User Story: Risk Score Caluclation

Step 1: Normalize the Input Variables

The normalization for Criticality and Condition remains the same. The key improvement is in how we normalize the asset's age.

1. Normalized Criticality (C_norm):
   • C_norm = Criticality / 5
2. Normalized Condition (Cond_norm):
   • Assuming a 1-5 scale where 5 is the worst condition.
   • Cond_norm = Condition Score / 5
3. Normalized Age (Age_norm) - Revised & More Accurate:
   • This component should represent the fraction of the asset's total life that has been consumed.
   • Inputs: Total Useful Life (TUL) and Remaining Age.
   • Consumed Life = Total Useful Life - Remaining Age
   • Age_norm = Consumed Life / Total Useful Life
   • Example: An asset has a TUL of 40 years and a remaining age of 10 years.
   • Consumed Life = 40 - 10 = 30 years
   • Age_norm = 30 / 40 = 0.75. This correctly shows the asset is 75% through its planned life.

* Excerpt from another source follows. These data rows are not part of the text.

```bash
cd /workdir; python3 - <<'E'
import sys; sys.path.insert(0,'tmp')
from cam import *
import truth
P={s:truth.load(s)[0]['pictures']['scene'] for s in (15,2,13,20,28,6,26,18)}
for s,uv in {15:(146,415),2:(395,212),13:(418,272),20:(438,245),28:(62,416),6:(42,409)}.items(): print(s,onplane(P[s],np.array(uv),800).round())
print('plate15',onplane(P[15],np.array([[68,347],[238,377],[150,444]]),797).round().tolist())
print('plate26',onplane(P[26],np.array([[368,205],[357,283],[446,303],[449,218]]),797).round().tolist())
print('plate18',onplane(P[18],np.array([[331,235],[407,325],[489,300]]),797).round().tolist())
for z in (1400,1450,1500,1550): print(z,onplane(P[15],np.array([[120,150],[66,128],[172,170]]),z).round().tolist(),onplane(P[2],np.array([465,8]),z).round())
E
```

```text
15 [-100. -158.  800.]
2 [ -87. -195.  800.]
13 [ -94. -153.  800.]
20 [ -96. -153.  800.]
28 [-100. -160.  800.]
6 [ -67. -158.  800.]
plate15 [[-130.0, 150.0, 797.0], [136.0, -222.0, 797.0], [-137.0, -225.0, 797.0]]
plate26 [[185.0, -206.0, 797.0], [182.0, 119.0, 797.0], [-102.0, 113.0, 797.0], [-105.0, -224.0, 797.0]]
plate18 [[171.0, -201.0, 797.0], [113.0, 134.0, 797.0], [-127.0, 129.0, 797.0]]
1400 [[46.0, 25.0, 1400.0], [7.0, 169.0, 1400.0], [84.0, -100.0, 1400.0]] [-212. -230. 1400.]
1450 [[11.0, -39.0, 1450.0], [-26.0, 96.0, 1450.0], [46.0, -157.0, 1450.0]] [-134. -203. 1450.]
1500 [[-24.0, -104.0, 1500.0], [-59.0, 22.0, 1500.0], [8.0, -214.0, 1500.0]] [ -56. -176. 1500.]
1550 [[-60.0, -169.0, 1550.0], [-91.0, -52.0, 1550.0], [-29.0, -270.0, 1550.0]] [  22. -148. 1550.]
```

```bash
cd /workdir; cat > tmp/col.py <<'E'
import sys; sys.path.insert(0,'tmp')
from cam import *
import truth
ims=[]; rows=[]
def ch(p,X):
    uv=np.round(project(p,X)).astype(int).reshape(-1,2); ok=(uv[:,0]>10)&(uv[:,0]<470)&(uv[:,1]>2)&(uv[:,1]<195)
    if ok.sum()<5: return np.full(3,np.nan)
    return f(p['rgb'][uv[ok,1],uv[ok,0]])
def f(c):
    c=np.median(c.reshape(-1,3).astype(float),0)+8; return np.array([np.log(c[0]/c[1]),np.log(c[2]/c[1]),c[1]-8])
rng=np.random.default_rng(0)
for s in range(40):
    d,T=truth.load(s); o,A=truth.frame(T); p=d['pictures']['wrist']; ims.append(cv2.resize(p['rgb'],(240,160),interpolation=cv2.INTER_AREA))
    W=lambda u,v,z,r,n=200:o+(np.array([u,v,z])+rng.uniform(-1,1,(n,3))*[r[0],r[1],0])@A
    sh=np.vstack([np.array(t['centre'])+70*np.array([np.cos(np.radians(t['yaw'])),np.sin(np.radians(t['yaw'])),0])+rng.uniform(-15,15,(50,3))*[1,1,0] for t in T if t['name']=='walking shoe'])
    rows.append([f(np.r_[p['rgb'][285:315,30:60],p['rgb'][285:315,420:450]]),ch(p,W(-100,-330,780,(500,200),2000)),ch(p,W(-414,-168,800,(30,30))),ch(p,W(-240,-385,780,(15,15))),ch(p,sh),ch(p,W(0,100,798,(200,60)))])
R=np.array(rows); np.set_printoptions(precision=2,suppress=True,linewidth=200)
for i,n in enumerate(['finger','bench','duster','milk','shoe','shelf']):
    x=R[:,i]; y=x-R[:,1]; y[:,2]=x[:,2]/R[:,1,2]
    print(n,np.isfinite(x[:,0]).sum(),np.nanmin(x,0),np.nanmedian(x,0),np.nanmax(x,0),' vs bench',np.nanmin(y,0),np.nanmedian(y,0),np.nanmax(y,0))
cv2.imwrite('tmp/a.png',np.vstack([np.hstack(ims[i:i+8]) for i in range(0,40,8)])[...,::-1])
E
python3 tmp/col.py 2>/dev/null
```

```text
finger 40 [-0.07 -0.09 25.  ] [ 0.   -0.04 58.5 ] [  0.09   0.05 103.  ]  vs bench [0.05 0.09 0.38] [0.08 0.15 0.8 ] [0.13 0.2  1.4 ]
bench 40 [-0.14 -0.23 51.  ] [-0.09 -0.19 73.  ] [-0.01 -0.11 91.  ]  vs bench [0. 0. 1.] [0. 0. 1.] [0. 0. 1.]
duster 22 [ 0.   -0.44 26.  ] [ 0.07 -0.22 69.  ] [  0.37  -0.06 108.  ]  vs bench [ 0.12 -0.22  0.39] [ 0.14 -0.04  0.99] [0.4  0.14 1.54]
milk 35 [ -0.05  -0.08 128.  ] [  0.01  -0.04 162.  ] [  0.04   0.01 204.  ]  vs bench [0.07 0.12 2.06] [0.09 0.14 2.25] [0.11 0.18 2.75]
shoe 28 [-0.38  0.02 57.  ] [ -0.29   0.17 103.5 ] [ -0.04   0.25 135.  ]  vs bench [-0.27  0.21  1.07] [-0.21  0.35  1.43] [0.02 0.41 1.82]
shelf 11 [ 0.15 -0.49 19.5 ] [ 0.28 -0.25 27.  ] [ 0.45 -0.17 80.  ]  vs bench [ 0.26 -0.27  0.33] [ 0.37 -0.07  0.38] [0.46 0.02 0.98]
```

Step 2: Calculate the Probability of Failure (PoF) - Now with MTBF

Now we have three distinct factors influencing the probability of failure: its current Condition, its Age (as a fraction of total life), and its historical reliability (MTBF). We can combine these into a single PoF score.

First, let's normalize the MTBF. A lower MTBF means more frequent failures and thus a higher probability of failure. So we need to invert its effect.

• Normalized MTBF (MTBF_norm):
  • We need a reference point. Let's call it Max_MTBF. This would be the MTBF of the most reliable asset type in your system. If you don't have a maximum, you can use a theoretical "ideal" MTBF for a new, perfectly performing asset.
  • Consider the Max_MTBF as the number of houses between preventive schedule of the asset
  • MTBF_norm = 1 - (MTBF / Max_MTBF)
  • This formula correctly maps a high MTBF to a low score and a low MTBF to a high score.
  • Example: An asset has an MTBF of 15 years, and the best-in-class asset (Max_MTBF) has an MTBF of 25 years.
  • MTBF_norm = 1 - (15 / 25) = 1 - 0.6 = 0.4.

Now, we combine the three normalized factors using a weighted average to calculate PoF. This allows you to tune the influence of each component.

• Weights:
  • Weight_Condition (W_c) = 0.5 (50% influence) - Often the most important factor.
  • Weight_Age (W_a) = 0.3 (30% influence)
  • Weight_MTBF (W_m) = 0.2 (20% influence) (Note: The sum of weights should be 1. These should be configurable in your software.)
• PoF Formula:
  PoF = (Cond_norm * W_c) + (Age_norm * W_a) + (MTBF_norm * W_m)
• Example PoF Calculation:
  • Cond_norm = 0.6 (for a condition score of 3)
  • Age_norm = 0.75 (from our age example)
  • MTBF_norm = 0.4 (from our MTBF example)
  • PoF = (0.6 * 0.5) + (0.75 * 0.3) + (0.4 * 0.2)
  • PoF = 0.30 + 0.225 + 0.08 = 0.605

Step 3: Calculate the Final Risk Score (out of 100)

This step remains the same: multiply the normalized criticality by the comprehensive PoF and scale to 100.

Risk Score = C_norm * PoF * 100

• Final Example Calculation:
  • C_norm = 0.8 (for a criticality of 4)
  • PoF = 0.605
  • Risk Score = 0.8 * 0.605 * 100 = 48.4

The final risk score for this asset would be 48.4 out of 100.